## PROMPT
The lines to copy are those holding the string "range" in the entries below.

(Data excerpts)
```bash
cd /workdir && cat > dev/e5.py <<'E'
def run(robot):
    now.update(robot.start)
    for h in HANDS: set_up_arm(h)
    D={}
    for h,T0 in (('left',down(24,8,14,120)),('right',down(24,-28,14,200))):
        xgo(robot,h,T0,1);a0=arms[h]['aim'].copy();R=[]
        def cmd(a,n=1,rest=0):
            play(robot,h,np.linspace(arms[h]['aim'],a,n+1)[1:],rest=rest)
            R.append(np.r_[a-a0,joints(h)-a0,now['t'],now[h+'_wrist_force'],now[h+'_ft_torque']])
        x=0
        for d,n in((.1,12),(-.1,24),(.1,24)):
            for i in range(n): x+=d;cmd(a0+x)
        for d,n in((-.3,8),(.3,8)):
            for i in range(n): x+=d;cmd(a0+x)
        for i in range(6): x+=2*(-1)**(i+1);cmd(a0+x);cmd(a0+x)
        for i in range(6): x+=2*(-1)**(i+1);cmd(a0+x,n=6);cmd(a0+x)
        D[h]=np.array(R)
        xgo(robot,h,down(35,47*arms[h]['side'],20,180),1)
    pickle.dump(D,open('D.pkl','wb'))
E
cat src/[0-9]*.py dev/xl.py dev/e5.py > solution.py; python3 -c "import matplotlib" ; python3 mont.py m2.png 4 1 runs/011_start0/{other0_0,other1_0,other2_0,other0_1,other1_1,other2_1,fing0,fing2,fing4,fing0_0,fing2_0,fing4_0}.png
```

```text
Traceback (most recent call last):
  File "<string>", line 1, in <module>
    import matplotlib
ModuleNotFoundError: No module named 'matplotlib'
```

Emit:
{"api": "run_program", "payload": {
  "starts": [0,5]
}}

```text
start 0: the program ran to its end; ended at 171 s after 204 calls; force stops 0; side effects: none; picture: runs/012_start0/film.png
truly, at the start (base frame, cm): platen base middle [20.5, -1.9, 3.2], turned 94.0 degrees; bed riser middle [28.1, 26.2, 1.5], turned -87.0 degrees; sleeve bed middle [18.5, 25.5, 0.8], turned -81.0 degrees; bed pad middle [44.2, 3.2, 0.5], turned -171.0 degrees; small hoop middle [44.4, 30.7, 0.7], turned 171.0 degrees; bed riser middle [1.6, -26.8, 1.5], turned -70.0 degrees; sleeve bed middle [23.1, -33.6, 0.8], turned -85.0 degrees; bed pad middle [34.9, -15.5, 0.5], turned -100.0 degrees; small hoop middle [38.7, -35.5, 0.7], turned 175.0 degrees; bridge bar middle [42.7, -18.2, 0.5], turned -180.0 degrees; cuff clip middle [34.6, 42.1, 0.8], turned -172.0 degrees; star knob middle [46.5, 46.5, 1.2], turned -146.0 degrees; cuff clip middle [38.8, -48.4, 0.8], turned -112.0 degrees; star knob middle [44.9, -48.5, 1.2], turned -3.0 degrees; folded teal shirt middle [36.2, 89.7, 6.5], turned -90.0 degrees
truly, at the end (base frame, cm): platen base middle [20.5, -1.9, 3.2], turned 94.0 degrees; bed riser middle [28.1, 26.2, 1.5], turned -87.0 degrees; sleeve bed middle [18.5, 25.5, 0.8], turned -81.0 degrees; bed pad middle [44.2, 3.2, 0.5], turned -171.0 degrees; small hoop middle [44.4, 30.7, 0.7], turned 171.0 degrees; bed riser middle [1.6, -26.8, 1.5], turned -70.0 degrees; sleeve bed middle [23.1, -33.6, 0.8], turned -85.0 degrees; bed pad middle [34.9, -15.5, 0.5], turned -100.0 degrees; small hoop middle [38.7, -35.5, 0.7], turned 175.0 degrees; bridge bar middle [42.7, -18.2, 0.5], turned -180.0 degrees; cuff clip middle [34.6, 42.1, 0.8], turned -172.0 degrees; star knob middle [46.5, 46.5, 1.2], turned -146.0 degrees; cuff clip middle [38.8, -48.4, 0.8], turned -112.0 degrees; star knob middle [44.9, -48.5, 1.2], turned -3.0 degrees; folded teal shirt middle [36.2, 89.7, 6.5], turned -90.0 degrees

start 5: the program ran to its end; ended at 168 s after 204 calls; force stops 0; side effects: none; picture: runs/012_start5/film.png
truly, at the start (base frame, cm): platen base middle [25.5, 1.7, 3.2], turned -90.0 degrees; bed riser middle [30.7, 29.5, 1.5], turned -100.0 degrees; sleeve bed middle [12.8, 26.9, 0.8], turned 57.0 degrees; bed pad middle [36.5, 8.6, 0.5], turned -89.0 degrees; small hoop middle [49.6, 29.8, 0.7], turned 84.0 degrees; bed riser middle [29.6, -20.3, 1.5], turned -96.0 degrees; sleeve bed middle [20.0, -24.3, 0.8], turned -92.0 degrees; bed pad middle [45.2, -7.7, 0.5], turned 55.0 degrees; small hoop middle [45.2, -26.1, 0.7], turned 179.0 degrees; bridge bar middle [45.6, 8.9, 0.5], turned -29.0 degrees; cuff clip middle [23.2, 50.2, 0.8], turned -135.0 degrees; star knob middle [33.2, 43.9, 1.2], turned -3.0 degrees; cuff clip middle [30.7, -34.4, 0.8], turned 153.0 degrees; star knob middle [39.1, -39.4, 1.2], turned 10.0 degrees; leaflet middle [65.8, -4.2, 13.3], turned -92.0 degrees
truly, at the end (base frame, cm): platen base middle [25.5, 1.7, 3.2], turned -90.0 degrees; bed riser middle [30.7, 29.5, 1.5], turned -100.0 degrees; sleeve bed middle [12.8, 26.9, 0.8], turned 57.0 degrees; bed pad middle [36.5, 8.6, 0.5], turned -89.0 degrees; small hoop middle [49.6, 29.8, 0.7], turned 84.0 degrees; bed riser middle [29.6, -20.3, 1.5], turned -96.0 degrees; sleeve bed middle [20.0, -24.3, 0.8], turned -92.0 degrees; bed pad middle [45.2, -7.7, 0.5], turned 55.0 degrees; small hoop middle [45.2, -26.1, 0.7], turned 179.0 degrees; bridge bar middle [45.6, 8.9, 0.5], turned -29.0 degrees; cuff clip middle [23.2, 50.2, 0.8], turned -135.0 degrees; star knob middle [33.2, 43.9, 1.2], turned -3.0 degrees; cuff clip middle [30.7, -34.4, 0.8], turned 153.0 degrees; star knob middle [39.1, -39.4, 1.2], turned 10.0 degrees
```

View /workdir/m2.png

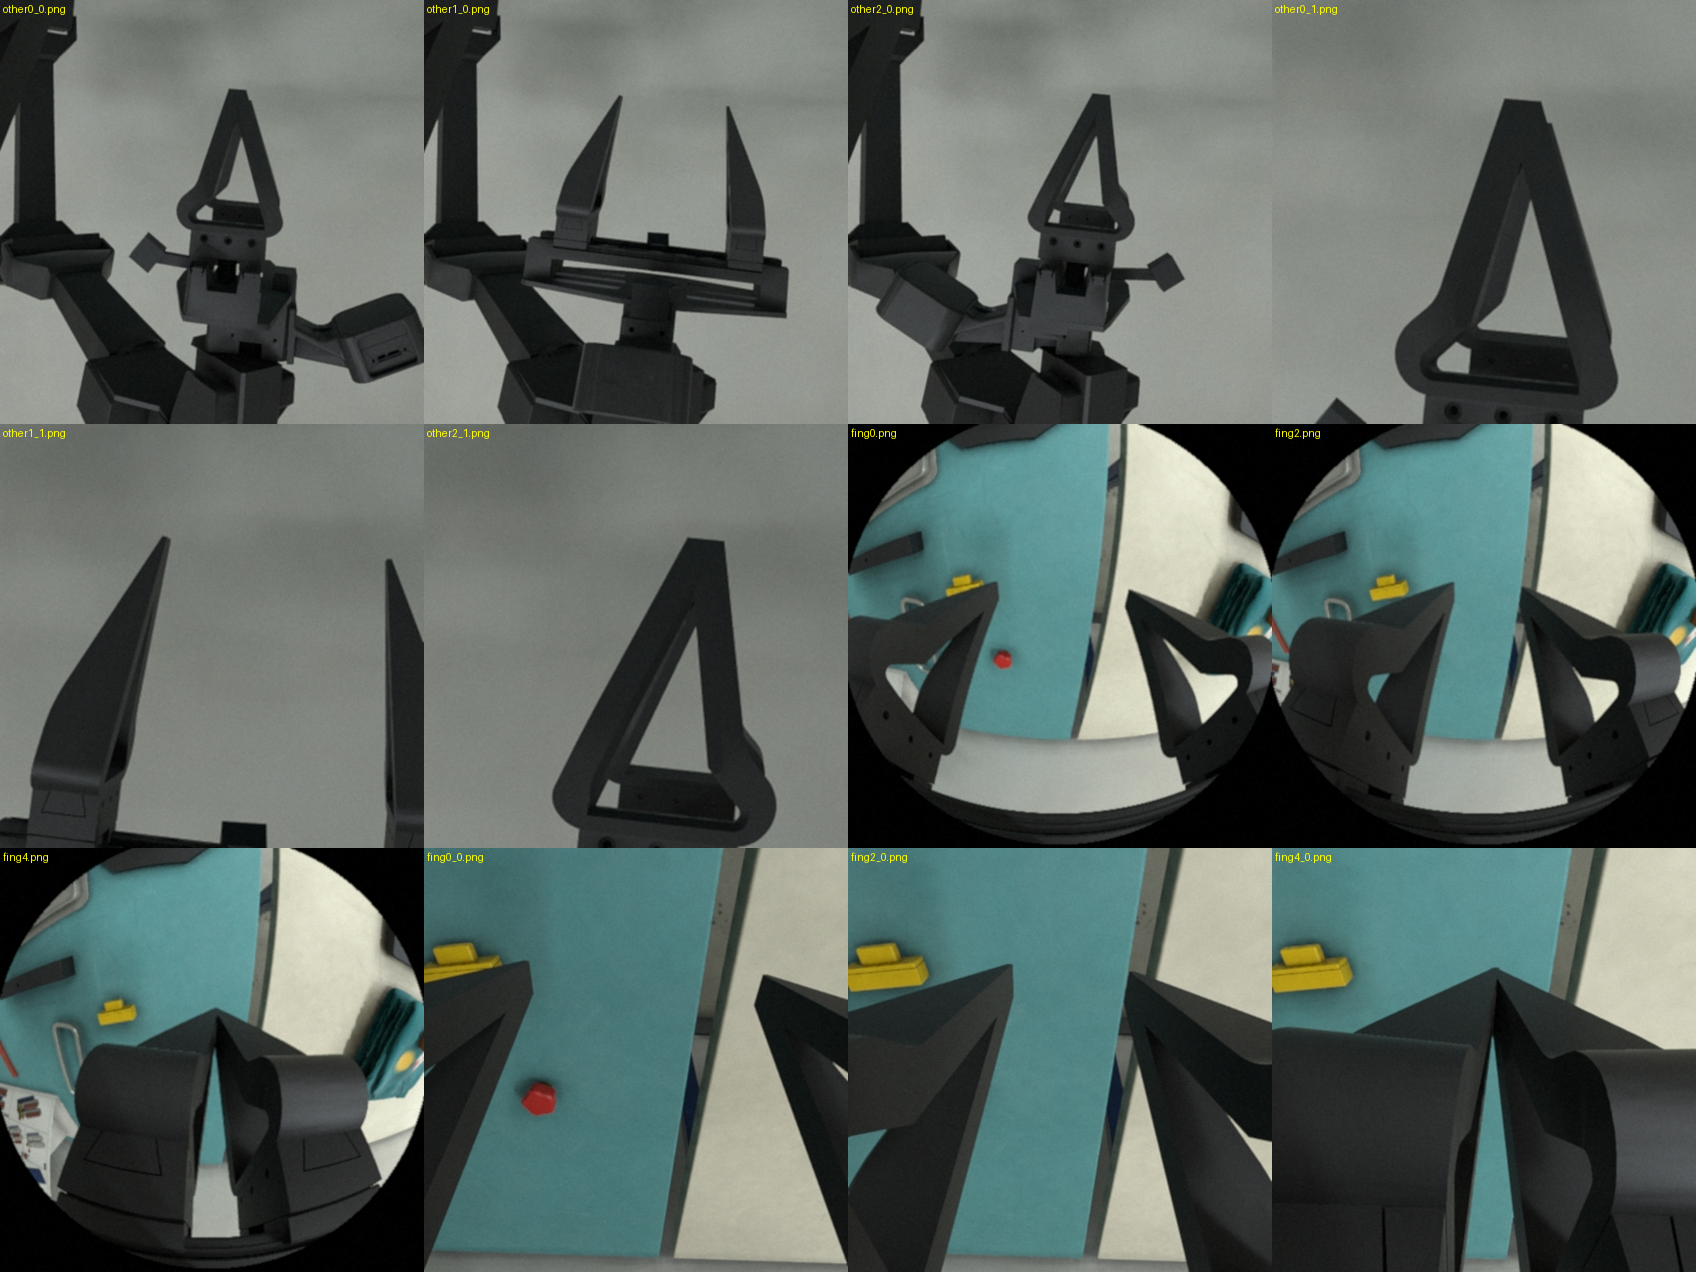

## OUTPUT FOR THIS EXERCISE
            for i in range(n): x+=d;cmd(a0+x)
            for i in range(n): x+=d;cmd(a0+x)
        for i in range(6): x+=2*(-1)**(i+1);cmd(a0+x);cmd(a0+x)
        for i in range(6): x+=2*(-1)**(i+1);cmd(a0+x,n=6);cmd(a0+x)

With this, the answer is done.